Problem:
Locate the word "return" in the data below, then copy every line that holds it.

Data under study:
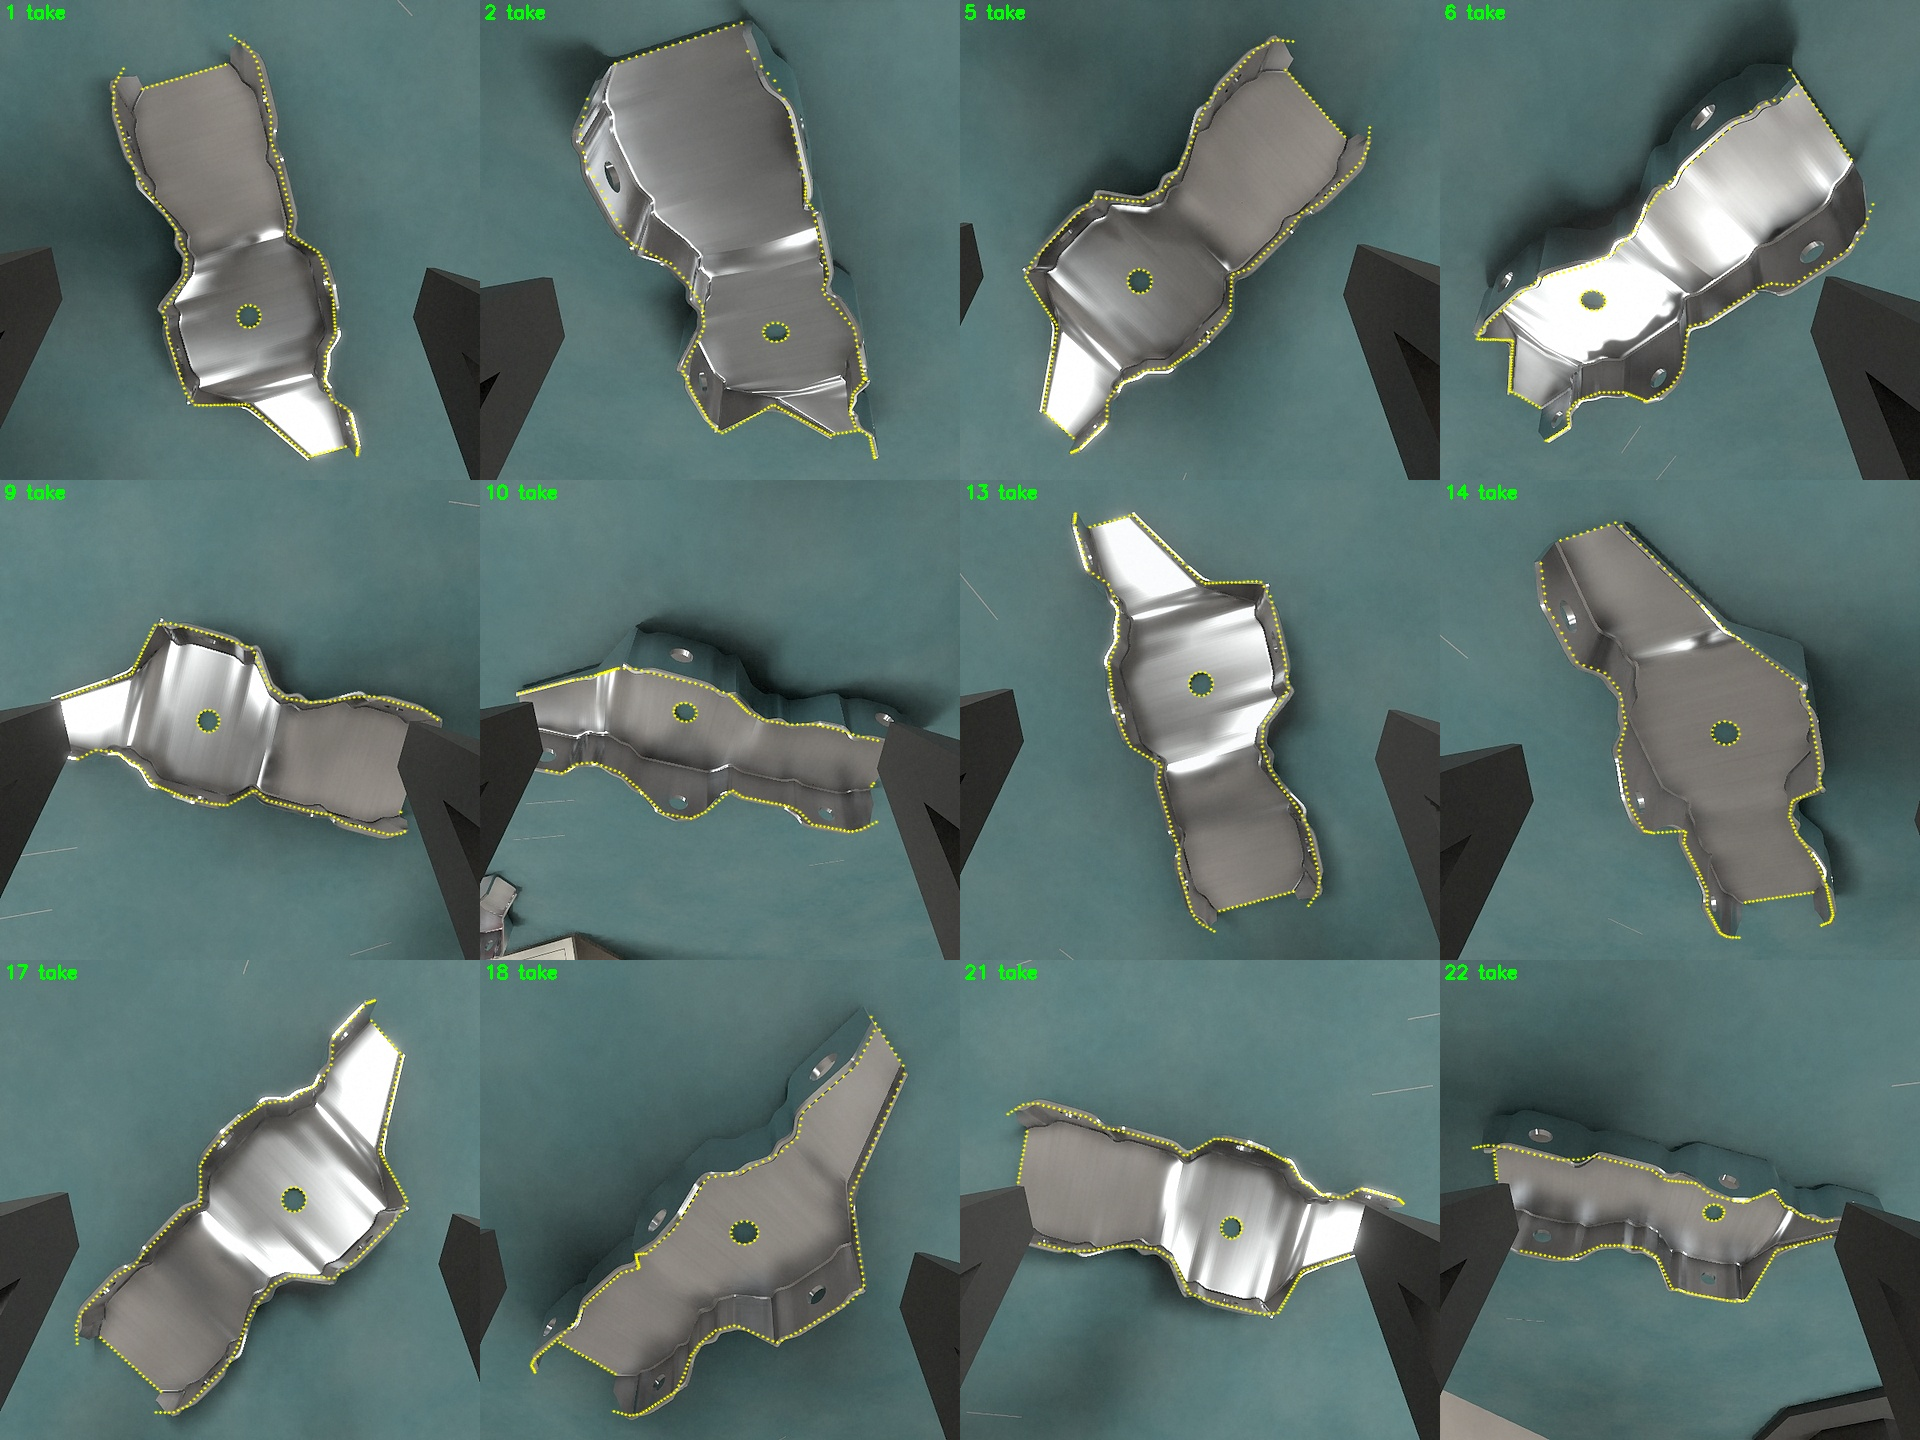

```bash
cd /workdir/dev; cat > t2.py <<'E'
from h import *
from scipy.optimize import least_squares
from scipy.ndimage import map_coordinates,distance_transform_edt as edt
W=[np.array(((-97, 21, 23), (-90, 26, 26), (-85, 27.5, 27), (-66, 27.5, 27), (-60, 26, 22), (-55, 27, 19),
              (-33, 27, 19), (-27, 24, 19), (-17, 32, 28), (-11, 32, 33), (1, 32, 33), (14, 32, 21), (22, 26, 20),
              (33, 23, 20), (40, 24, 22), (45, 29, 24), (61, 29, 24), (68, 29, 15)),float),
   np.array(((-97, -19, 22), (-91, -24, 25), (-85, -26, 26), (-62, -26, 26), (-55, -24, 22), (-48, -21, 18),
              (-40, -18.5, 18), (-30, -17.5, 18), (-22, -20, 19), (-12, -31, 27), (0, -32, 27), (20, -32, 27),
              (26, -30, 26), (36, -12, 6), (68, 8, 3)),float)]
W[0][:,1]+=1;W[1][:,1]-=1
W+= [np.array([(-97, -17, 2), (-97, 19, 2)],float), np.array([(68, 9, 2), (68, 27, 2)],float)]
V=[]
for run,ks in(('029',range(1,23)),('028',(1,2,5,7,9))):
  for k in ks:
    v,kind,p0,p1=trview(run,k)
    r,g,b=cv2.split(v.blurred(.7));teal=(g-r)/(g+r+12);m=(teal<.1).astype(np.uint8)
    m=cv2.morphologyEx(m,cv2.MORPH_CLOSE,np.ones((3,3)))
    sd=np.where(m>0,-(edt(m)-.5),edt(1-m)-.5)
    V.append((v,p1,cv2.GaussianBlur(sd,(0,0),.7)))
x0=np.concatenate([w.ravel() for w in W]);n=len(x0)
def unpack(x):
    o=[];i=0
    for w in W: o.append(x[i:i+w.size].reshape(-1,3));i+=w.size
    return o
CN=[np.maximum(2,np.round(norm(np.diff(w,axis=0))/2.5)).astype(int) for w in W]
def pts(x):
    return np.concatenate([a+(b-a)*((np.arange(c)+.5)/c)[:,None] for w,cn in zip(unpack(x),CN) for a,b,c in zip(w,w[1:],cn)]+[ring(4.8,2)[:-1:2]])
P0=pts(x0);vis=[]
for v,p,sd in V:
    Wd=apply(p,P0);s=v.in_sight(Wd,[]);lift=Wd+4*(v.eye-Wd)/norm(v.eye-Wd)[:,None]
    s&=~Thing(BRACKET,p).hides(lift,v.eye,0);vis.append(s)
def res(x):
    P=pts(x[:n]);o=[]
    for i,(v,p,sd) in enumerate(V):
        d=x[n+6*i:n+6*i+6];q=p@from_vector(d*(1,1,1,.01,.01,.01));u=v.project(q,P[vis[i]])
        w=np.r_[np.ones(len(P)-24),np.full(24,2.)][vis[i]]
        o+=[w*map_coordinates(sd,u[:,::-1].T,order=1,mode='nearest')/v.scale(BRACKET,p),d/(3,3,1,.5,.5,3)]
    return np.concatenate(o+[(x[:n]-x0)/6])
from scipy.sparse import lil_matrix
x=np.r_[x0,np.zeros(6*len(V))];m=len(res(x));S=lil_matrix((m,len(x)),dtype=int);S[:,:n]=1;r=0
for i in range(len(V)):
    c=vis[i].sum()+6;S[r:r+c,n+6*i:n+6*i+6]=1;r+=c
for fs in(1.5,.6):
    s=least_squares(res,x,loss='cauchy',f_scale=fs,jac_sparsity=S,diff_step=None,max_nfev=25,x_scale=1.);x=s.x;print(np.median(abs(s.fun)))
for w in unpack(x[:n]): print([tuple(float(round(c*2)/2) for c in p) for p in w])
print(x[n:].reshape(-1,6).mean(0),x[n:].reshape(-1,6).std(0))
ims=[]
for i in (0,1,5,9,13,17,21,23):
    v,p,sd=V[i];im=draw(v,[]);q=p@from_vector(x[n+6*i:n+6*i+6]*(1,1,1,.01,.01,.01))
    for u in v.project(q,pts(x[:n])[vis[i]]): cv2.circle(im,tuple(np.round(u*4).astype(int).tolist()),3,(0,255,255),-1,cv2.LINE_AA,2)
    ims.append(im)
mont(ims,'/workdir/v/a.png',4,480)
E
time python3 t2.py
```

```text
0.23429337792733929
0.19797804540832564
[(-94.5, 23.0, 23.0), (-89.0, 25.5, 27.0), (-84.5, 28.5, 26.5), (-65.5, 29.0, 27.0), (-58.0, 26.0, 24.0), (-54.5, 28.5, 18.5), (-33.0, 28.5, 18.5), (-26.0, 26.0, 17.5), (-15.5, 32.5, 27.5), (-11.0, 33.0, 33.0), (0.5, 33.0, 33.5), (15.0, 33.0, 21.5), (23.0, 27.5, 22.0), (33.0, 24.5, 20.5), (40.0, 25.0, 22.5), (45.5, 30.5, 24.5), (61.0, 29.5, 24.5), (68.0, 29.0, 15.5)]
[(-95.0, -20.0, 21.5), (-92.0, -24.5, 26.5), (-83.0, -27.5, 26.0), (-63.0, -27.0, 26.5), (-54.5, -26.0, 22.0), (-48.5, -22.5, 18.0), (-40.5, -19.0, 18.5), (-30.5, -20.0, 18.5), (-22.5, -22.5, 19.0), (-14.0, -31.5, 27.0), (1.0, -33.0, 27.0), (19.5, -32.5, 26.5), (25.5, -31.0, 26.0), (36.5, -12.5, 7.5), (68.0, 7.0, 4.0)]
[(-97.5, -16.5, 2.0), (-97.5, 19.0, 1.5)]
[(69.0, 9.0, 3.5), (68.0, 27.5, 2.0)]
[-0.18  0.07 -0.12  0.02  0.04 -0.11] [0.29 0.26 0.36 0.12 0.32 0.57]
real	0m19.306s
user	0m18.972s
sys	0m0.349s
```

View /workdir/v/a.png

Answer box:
    return o
    return np.concatenate([a+(b-a)*((np.arange(c)+.5)/c)[:,None] for w,cn in zip(unpack(x),CN) for a,b,c in zip(w,w[1:],cn)]+[ring(4.8,2)[:-1:2]])
    return np.concatenate(o+[(x[:n]-x0)/6])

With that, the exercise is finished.